For the past 6 months I had the opportunity to be a Project Manager at Ubiqua. Here are some of the lessons I’ve learned so far…
On Managing People
“I believe the real difference between success and failure in a corporation can be very often traced to the question of how well the organization brings out the great energies and talents of its people.” – Thomas J. Watson, Jr
“Of all the things I’ve done, the most vital is coordinating those who work with me and aiming their efforts at a certain goal.” – Walt Disney
- Managing People is VERY HARD.
If managing projects weren’t difficult enough, managing people is a much more difficult task. People aren’t cold and calculated like machines or plans. They have thoughts and feelings; fears and ambitions. The challenges of managing people are different from managing projects. Managing people successfully is a matter of leadership. In order to motivate your team you need to empathize with them and understand their ambitions and concerns. You need to align people to a common goal; managing the emotional peaks and valleys along the way. You need to deal with poor performance and energize your troops when things get tough. And once the final goal has been achieved, you need to recognize and reward those who contributed to the project’s success.
- Most of your problems will be People Problems. (Not Project Problems)
You’re not managing robots. We manage people. People have interests, fears, and strengths. We do our best to understand our project team and inspire them to achieve great levels of performance. Most of the issues we will deal as Project Managers concern motivation, ownership, initiative, and responsibility. Many of the logistical/process problems you’ll face are really people problems in disguise.
People not delivering in time can be a lack of prioritization. Deliverables not meeting standards can be a problem of communication and clarity. Projects that are stuck can be caused by a lack of initiative by the team; where people are tossing responsibilities at each other. As a PM you will need to support your team in solving their problems. And you will have to give them ownership and autonomy so that they are empowered to deliver exceptional results.
Most importantly, when faced with a project problem, avoid rushing to implement new tools and metrics to manage the project. You most likely don’t need them. Instead, first diagnose the human factors at play. Dig deep to understand the people problems that are causing the setbacks on your progress.
- Manage your Team’s Priorities.
As a PM, you’ll often face the challenge of Prioritization; or lack thereof. The classic problem is this.
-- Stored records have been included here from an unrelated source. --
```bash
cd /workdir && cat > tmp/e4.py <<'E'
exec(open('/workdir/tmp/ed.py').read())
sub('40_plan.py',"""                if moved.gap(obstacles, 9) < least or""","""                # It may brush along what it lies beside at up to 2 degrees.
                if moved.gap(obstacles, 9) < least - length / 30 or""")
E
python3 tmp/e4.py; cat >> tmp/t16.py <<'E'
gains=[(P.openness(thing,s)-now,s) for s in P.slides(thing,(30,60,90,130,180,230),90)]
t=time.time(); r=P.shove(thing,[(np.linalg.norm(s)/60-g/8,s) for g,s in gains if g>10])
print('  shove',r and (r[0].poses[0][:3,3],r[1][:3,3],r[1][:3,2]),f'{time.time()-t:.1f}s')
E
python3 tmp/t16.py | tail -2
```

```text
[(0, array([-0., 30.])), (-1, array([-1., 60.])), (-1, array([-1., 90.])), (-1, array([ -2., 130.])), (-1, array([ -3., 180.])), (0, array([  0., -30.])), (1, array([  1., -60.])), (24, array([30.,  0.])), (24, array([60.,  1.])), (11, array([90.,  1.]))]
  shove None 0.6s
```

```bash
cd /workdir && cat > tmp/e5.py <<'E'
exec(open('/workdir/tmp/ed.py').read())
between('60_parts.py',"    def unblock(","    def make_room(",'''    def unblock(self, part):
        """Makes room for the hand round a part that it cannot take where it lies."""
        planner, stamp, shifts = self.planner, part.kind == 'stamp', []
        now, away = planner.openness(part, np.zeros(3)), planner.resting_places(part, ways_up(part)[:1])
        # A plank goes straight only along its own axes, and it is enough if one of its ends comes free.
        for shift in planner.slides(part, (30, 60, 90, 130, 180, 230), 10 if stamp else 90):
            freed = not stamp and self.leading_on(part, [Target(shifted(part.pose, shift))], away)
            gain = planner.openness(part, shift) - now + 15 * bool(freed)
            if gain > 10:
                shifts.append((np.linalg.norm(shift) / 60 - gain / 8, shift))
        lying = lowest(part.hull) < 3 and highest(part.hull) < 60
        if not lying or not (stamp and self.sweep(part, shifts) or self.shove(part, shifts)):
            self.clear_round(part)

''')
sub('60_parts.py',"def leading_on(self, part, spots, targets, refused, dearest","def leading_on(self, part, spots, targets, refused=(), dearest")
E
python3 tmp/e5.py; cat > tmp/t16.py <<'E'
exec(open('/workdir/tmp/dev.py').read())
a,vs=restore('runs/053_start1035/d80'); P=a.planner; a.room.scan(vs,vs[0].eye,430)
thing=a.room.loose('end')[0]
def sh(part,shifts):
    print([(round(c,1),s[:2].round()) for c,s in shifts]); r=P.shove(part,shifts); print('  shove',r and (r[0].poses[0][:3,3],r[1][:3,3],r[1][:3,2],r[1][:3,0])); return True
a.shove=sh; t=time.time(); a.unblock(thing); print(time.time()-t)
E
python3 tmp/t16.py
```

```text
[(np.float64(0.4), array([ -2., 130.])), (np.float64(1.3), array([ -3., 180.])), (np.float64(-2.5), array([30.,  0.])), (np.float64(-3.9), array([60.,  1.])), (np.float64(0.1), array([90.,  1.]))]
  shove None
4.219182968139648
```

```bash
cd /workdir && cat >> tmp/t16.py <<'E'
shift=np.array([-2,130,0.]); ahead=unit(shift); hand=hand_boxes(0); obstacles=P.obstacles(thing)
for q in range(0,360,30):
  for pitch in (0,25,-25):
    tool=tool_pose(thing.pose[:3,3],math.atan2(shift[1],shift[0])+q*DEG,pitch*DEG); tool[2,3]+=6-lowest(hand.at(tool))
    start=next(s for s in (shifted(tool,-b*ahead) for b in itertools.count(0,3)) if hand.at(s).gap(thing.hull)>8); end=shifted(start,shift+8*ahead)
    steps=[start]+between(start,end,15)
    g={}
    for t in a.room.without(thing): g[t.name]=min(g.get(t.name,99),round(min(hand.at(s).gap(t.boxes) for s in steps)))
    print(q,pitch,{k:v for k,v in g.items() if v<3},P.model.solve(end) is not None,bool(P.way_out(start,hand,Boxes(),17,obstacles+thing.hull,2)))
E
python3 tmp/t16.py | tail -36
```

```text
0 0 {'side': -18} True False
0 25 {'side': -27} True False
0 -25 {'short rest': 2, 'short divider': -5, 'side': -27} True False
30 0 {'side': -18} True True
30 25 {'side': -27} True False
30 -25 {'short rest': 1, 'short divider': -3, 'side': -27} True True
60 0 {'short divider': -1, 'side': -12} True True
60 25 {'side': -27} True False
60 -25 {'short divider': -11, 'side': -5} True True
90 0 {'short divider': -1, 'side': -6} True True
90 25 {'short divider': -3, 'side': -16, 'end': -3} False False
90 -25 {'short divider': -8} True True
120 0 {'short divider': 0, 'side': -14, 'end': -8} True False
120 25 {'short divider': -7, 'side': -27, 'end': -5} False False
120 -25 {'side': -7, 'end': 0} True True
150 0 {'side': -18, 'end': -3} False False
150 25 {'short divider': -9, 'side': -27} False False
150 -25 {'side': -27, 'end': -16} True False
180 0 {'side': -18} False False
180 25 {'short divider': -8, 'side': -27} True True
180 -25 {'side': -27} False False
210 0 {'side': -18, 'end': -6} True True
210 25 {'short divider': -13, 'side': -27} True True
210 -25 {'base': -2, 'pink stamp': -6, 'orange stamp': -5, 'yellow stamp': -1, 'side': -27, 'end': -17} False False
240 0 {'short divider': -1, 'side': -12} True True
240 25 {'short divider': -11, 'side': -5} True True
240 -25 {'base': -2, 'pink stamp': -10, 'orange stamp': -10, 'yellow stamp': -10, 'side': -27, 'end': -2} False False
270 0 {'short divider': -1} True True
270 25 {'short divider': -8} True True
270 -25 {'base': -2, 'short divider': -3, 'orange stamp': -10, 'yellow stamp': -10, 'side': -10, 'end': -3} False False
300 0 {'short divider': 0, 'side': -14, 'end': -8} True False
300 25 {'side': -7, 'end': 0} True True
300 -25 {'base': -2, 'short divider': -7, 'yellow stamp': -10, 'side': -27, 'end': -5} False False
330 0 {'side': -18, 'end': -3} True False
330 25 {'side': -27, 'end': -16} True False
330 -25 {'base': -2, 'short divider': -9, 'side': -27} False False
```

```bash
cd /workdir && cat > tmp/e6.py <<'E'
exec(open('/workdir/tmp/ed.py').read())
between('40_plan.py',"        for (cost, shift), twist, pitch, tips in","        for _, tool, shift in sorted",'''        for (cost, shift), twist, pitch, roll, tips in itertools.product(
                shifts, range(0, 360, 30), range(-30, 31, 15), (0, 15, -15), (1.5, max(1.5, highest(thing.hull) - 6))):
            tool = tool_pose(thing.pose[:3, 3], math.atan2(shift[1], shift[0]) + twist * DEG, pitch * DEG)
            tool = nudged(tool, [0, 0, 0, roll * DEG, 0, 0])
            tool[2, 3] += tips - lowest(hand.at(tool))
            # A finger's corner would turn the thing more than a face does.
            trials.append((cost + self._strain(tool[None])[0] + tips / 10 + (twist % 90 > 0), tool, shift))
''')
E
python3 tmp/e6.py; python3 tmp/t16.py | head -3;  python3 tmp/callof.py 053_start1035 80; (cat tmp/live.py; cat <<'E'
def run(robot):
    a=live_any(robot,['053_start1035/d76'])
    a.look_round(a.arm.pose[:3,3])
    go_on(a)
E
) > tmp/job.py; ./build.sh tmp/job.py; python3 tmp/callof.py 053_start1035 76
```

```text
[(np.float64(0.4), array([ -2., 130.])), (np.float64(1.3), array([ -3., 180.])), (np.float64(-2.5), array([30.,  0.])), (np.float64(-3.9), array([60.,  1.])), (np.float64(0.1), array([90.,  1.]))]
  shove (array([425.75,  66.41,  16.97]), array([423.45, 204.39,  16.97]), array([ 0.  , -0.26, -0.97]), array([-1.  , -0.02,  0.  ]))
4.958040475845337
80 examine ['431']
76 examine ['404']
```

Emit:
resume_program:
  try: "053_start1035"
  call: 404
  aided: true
You need different things from different people. You are none of them’s boss. They have other things to do as well. So you are none of their priorities. Because you are not their boss, you face the challenge of exercising the authority to determine what needs to be done. Being second to last priority makes getting their attention, effort and time a constant struggle.
You’ll have to get creative here. You can use hierarchy and have their boss make things a priority, which will lead to short sparks of productivity that usually die out quickly. You can create incentives for them, to try to make it “worthwhile” to help move your project forward. You can try to leverage goodwill or do good things for them (help them out with a problem of their own) so that they feel driven to help you back. Whatever approach you take, always remember that if your project isn’t a priority, don’t expect anything to get done.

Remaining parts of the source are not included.